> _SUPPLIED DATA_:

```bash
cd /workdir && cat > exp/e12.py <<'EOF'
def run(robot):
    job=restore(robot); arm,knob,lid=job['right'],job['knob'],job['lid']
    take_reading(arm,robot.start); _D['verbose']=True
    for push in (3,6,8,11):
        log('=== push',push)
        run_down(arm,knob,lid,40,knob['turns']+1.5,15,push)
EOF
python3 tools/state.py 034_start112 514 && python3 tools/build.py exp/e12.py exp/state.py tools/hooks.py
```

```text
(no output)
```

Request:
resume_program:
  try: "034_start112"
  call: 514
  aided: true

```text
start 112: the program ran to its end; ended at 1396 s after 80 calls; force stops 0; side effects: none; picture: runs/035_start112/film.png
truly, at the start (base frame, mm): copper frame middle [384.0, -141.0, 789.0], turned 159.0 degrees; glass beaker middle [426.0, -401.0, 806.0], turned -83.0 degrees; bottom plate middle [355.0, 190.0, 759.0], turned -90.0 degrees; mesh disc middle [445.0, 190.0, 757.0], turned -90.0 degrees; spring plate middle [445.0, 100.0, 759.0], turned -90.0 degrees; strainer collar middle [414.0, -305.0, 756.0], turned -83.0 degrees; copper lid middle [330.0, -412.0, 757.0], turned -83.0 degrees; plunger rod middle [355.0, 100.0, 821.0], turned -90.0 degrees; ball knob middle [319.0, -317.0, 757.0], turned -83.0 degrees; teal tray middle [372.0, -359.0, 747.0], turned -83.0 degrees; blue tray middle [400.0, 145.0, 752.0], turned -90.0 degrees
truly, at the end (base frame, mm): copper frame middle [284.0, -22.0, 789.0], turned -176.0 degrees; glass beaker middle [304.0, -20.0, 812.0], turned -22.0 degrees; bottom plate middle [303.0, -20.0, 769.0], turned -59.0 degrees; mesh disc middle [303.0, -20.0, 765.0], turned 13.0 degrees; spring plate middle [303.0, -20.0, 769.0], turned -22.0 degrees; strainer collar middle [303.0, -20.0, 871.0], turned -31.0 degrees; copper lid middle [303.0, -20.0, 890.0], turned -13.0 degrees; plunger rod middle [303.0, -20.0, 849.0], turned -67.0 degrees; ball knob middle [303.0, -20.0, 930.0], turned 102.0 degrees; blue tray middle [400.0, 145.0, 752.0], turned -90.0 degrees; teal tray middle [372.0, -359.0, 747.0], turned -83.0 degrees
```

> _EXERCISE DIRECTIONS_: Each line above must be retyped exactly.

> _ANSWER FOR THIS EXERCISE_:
```bash
cd /workdir && cat > exp/e12.py <<'EOF'
def run(robot):
    job=restore(robot); arm,knob,lid=job['right'],job['knob'],job['lid']
    take_reading(arm,robot.start); _D['verbose']=True
    for push in (3,6,8,11):
        log('=== push',push)
        run_down(arm,knob,lid,40,knob['turns']+1.5,15,push)
EOF
python3 tools/state.py 034_start112 514 && python3 tools/build.py exp/e12.py exp/state.py tools/hooks.py
```

```text
(no output)
```

Request:
resume_program:
  try: "034_start112"
  call: 514
  aided: true

```text
start 112: the program ran to its end; ended at 1396 s after 80 calls; force stops 0; side effects: none; picture: runs/035_start112/film.png
truly, at the start (base frame, mm): copper frame middle [384.0, -141.0, 789.0], turned 159.0 degrees; glass beaker middle [426.0, -401.0, 806.0], turned -83.0 degrees; bottom plate middle [355.0, 190.0, 759.0], turned -90.0 degrees; mesh disc middle [445.0, 190.0, 757.0], turned -90.0 degrees; spring plate middle [445.0, 100.0, 759.0], turned -90.0 degrees; strainer collar middle [414.0, -305.0, 756.0], turned -83.0 degrees; copper lid middle [330.0, -412.0, 757.0], turned -83.0 degrees; plunger rod middle [355.0, 100.0, 821.0], turned -90.0 degrees; ball knob middle [319.0, -317.0, 757.0], turned -83.0 degrees; teal tray middle [372.0, -359.0, 747.0], turned -83.0 degrees; blue tray middle [400.0, 145.0, 752.0], turned -90.0 degrees
truly, at the end (base frame, mm): copper frame middle [284.0, -22.0, 789.0], turned -176.0 degrees; glass beaker middle [304.0, -20.0, 812.0], turned -22.0 degrees; bottom plate middle [303.0, -20.0, 769.0], turned -59.0 degrees; mesh disc middle [303.0, -20.0, 765.0], turned 13.0 degrees; spring plate middle [303.0, -20.0, 769.0], turned -22.0 degrees; strainer collar middle [303.0, -20.0, 871.0], turned -31.0 degrees; copper lid middle [303.0, -20.0, 890.0], turned -13.0 degrees; plunger rod middle [303.0, -20.0, 849.0], turned -67.0 degrees; ball knob middle [303.0, -20.0, 930.0], turned 102.0 degrees; blue tray middle [400.0, 145.0, 752.0], turned -90.0 degrees; teal tray middle [372.0, -359.0, 747.0], turned -83.0 degrees
```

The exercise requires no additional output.